Molekulare Gentests: ethisch bedenklich, öffentlich gefördert
26. August 2011, 01:39 Uhr
Prinzipienreiterei ist für Politiker, zumal für solche auf herausgehobenen Positionen, kein sonderlich attraktives Hobby. Pragmatisch regiert sichs nicht nur leichter, sondern vermutlich überhaupt nur, Allerdings darf man auch nicht zu beliebig wirken, erscheint man sonst doch leicht zu ersetzen. Nun ist das hier kein Blog, das „Politikberatung für Dummies“ anstrebt. Aber Bioethik wird auch für Politiker zunehmend zu einem Thema mit dem man sich profilieren kann. Annette Schavan die Forschungsministerin aus Süddeutschland hat das schon vor einiger Zeit erkannt. In der Debatte über Präimplantationsdiagnostik hat sie, mit guten Argumenten, deswegen lange Zeit für ein grundsätzliches Verbot geworben. Jetzt wurde bekannt, dass ausgerechnet das von ihr geleitete Forschungsministerium mit etwa 230.000 Euro ein Projekt zur „pränatalen Diagnostik genetischer Erkrankungen“ fördert. Das Geld erhielt die Konstanzer Firma GATC Biotech AG für die Entwicklung eines Schwangerschaftsfrühtest, der ermöglicht durch eine Untersuchung des von der werdenden Mutter entnommenen Bluts zu klären, ob das ungeborene Kind eine Trisomie 21, also das Down-Syndrom hat.

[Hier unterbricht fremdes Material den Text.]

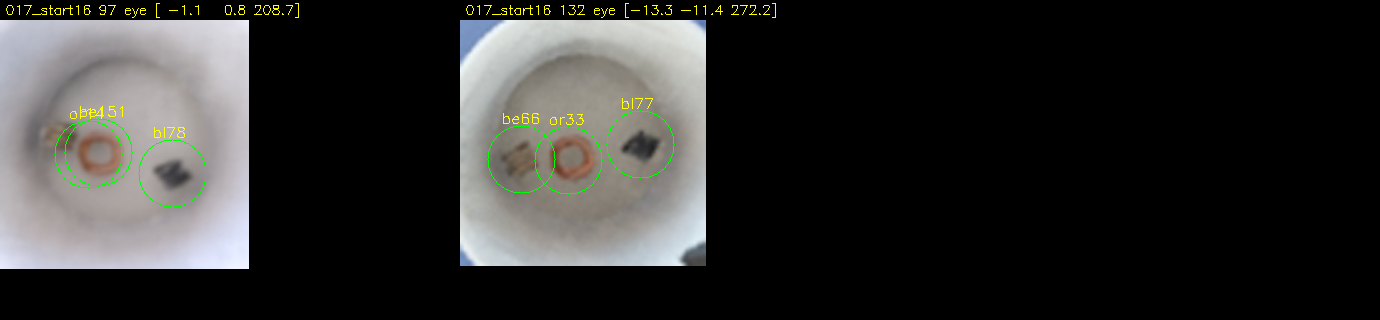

Der Test soll durch die GATC Tochter Life Codexx AG spätestens im Frühjahr 2012 auf den deutschen Markt kommen. In einer
Pressemitteilung des Unternehmens heißt es stolz:
„Die Durchführung humangenetischer Diagnostiktests auf Basis neuester Sequenziertechnologien ist ein revolutionäres Konzept. Dadurch wird sich die Kosteneffizienz in der Diagnostik drastisch verbessern. Die LifeCodexx AG wird hier eine Vorreiterrolle übernehmen,‘ begeistert sich Peter Pohl, CEO der GATC Biotech AG und Aufsichtsratsvorsitzender der LifeCodexx AG.“
Tatsächlich hat der neue Test aus Sicht der Humangenetiker und Gynäkologen erhebliche Vorteile: Er kann´in einem frühen Stadium der Schwangerschaft (ab der 10. Woche) durchgeführt werden, er ist nach bislang vorgelegten Studienergebnissen sehr zuverlässig und kann so die Amniozentese, die invasive Fruchtwasseruntersuchung, die ein erhöhtes Fehlgeburtsrisiko mitsich bringtin erheblichem Umfang unnötig machen.
Im Ergebnis sinkt durch die Möglichkeit eine frühe und sehr risikoarme Testung durchführen zu können, die Hemmschwelle zur Durchführung entsprechender Untersuchungen erheblich. Damit wird gleichzeitig auch der Erwartungsdruck, die nunmehr gebotene Möglichkeit auchzu nutzen spürbar erhöht: Mag angesichts der Gefahr einer Fehlgeburt die Frau, die keine Amniozentese will, obwohl sie zu einer als Risikogruppe definierten Menge gehört, noch auf ein gewisses Verständnis stoßen, wird dieses beim Fehlen einer solchen Gefahr kaum noch anzunehmen sein –insbesondere, wenn angesichts belasteter Sozialversicherungskassen die ökonomischen Erwägungen an Bedeutung gewinnen oder die Bereitschaft zur guten Versorgung von Menschen mit angeborenen Behinderungen sinkt.